Voice-drive a coding agent
ORBIS can launch a terminal coding agent — protoCLI, OpenCode, Claude Code, or Codex — and drive it by voice: "ask proto to add a test to the payments module." The agent reads, edits, and runs code in a directory you choose; ORBIS narrates what it's doing and speaks the result. Under the hood it's the Agent Client Protocol (ACP), wired in as a delegate type. For the schema, see Agent reference → Delegates.
Before you start
- Install the agent and make sure it's on your
PATH. Sign it into its own model — ORBIS drives it, it brings its own brain. - Pick the directory it owns — the repo or folder it should read and edit.
Launch commands (each speaks ACP over stdio):
| Agent | Command | Args |
|---|---|---|
| protoCLI | proto | --acp |
| OpenCode | opencode | acp |
| Claude Code | npx | @zed-industries/claude-code-acp |
| Codex | codex-acp | (none — install zed-industries/codex-acp) |
Add it
In Settings → Agent → Delegates → Add delegate, choose ACP coding agent:
- Name — lowercase, no spaces (e.g.
proto). This is what you say and what the model uses indelegate_to. - Description — be specific about which code it owns; the model uses it to choose. "My coding agent for the ORBIS repo" beats "a coding agent".

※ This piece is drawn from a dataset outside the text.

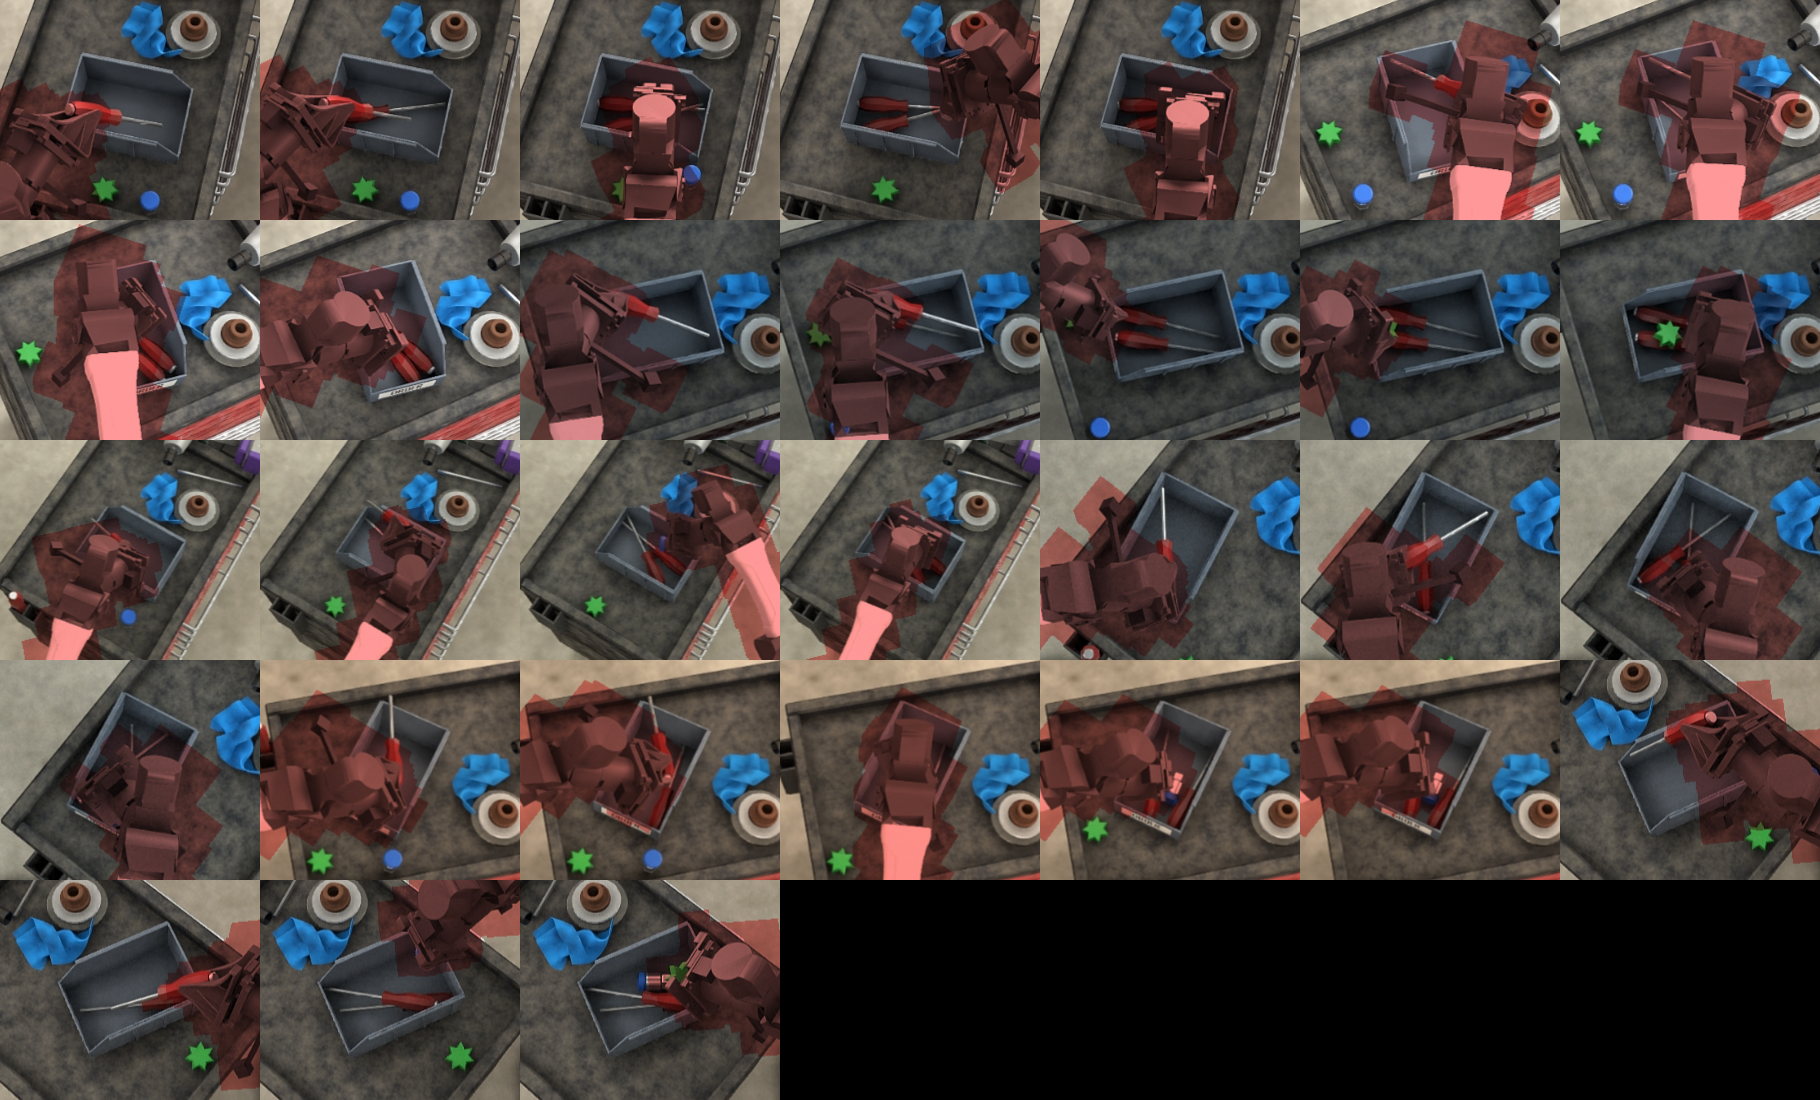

- Command / Args — from the table above.
- Workdir — the directory the agent is responsible for.
Or in config/delegates.yaml:
delegates:
- name: proto
description: My coding agent for the ORBIS repo — read, edit, run code there.
type: acp
command: proto
args: ["--acp"]
workdir: ~/dev/ORBISThe workdir is the unit of identity: add the same agent against two repos and you get two scoped delegates — "ask proto in the ORBIS repo…" vs "…in the marketing repo."
Use it
Just talk: "ask proto what's failing in the build," or "have proto add a docstring to the license module." ORBIS launches the agent in its workdir, hands over the task, narrates its tool calls as it works ("Editing app.py", "Running pytest"), and speaks the outcome. Follow-ups continue the same session, so "now also update the changelog" keeps the context.
Good to know
- It edits real files. The agent works directly in its
workdir— changes land on disk. Point it at a repo under version control so you can review and revert. - Permissions. When the agent asks to run a tool, ORBIS currently allows it so the task can proceed. A confirm-by-voice policy for writes and shell commands is on the roadmap.
- It must be installed. ORBIS launches what's on your
PATH; it doesn't bundle the agents. If a launch fails, confirm the command runs in your terminal first (e.g.proto --acp).